La guerre au Moyen-Orient place en péril les agricultures d'Afrique et d'Asie du Sud qui dépendent fortement des engrais, dont les prix augmentent en raison de tensions géopolitiques. Maximo Torero, économiste en chef à la FAO, souligne que les perturbations maritimes causent des chocs d'approvisionnement immédiats, alors que la flambée des prix du gaz crée des tensions durables.
Selon des analyses, cette crise pourrait entraîner une hausse de 15-20 % des prix des fertilisants au cours des six prochains mois si la situation perdure. Des pays comme le Bangladesh, avec 53 % de son azote importé du Golfe, affichent un "profil de risque extrême". La situation est particulièrement préoccupante dans les régions densément peuplées où l'agriculture fournit l'essentiel de la nourriture.
Une vulnérabilité alarmante
Les affects de cette crise se répercutent jusqu'en Afrique subsaharienne, où de nombreux petits agriculteurs utilisent déjà peu d'engrais. Une augmentation modérée des prix pourrait les pousser à réduire leur utilisation, exacerbant les problèmes de rendement. Le Sudan et la Somalie figurent parmi les pays particulièrement vulnérables, ayant des taux de dépendance élevés aux engrais importés.
La flambée des prix des engrais initiée par la guerre en Ukraine a déjà eu des effets dévastateurs : "on met un peu moins d'engrais, et cela se ressent immédiatement sur les rendements", explique Matthieu Brun, de la Fondation Farm.

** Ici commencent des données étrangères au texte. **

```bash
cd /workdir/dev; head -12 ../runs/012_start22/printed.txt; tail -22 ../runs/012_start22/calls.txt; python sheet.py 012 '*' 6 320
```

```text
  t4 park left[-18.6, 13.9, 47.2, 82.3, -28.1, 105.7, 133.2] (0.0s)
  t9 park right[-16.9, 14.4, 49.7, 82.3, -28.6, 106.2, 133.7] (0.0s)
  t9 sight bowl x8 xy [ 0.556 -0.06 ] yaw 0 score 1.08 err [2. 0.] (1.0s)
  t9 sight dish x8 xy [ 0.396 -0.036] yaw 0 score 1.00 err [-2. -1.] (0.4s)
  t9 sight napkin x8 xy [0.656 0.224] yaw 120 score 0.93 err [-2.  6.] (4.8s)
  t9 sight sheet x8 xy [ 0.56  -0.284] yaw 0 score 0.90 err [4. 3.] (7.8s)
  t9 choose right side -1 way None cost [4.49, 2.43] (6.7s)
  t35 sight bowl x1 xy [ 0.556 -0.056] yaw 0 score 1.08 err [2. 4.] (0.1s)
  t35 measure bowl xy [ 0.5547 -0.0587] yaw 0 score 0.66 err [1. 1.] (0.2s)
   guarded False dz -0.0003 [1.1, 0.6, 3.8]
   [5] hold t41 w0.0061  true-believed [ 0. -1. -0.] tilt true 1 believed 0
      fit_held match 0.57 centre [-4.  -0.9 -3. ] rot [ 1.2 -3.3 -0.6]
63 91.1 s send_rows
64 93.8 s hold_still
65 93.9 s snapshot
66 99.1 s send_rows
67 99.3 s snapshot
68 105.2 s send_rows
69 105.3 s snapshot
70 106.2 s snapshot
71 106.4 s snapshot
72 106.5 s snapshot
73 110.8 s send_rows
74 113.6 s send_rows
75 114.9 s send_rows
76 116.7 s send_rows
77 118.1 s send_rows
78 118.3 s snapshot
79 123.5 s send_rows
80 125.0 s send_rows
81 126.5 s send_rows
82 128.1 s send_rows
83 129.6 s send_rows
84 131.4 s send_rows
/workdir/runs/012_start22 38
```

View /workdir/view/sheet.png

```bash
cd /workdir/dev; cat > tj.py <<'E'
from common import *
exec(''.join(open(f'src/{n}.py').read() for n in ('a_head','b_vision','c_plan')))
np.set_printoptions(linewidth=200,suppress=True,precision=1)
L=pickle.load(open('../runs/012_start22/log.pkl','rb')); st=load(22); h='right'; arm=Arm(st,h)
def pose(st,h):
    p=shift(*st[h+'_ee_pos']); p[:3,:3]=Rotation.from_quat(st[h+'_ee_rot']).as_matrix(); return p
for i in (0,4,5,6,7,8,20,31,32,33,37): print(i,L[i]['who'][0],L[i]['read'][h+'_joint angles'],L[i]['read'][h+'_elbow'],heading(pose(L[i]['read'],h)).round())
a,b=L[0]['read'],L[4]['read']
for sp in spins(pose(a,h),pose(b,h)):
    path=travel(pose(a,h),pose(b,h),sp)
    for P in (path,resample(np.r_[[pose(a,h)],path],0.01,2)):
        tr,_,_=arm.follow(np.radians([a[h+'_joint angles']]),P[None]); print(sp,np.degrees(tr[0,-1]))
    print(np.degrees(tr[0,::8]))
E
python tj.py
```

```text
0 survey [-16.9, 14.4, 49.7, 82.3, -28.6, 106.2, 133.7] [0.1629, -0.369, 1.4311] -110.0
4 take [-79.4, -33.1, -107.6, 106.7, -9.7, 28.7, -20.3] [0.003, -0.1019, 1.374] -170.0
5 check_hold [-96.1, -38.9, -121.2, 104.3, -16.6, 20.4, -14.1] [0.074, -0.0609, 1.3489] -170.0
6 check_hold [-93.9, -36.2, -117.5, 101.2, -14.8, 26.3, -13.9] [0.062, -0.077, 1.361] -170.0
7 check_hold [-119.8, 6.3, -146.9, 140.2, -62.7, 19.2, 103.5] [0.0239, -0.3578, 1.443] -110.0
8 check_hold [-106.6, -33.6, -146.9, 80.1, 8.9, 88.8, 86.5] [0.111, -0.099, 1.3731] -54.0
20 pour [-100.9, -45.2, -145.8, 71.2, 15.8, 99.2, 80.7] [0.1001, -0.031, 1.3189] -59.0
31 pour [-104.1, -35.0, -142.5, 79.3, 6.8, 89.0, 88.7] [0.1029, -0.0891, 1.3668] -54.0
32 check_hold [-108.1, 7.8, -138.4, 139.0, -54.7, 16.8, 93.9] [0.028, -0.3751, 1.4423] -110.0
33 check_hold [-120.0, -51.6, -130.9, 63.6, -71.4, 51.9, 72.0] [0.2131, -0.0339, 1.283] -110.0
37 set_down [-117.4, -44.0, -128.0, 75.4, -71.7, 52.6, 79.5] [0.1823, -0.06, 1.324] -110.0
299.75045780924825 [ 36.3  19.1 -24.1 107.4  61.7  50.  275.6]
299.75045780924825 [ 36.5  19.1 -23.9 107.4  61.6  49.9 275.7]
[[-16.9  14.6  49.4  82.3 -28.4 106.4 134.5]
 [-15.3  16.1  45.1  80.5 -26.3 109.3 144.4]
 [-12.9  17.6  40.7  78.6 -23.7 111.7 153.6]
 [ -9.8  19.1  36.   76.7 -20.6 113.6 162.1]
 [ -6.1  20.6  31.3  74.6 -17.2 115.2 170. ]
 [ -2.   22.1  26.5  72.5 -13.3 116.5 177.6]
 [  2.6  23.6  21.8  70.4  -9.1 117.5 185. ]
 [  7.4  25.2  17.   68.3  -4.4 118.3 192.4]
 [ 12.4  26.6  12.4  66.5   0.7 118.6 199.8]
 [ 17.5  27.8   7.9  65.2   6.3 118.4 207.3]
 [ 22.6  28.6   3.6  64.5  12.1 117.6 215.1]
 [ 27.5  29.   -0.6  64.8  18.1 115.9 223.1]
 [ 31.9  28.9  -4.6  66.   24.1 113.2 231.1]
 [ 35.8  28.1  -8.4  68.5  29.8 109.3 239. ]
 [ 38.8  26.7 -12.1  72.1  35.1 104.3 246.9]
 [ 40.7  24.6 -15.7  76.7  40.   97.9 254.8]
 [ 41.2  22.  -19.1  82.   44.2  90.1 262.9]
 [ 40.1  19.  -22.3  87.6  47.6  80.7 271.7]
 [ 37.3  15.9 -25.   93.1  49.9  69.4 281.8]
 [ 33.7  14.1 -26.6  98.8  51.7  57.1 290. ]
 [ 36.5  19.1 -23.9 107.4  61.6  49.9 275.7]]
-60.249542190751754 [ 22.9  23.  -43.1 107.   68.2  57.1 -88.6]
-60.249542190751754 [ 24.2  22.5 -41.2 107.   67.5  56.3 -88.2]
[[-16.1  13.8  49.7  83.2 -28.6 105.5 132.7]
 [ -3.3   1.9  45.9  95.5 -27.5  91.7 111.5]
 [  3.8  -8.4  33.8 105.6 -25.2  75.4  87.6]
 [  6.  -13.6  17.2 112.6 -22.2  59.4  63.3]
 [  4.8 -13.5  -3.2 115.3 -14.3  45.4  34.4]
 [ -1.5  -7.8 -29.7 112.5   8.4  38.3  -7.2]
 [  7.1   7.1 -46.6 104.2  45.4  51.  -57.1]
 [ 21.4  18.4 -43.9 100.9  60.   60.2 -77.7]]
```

Sols dégradés et alternatives durables
En Afrique comme en Asie, les sols sont souvent épuisés par des pratiques agricoles intensives. Ce phénomène a été accentué par la 'Révolution verte', où des variétés améliorées ont été introduites sans un apport suffisant en nutriments nécessaires pour maintenir la santé des sols. Des chercheurs soulignent que ces sols pourraient produire des rendements bien plus élevés avec une gestion adéquate des nutriments.
Cela dit, les solutions agroécologiques comme des jachères prolongées ou l'utilisation de cultures de légumineuses pour enrichir les sols commencent à émerger. Cependant, la concurrence pour l'espace fait que leur adoption reste limitée, notamment dans des pays comme l'Éthiopie et la Tanzanie.
"Un discours visant à bannir les engrais, dans le contexte africain actuel, n'est pas pertinent", suggère un agronome. L'expertise sur le terrain et l'usage judicieux des engrais demeurent essentiels pour maintenir un niveau de production suffisant, spécialement dans un monde de plus en plus incertain.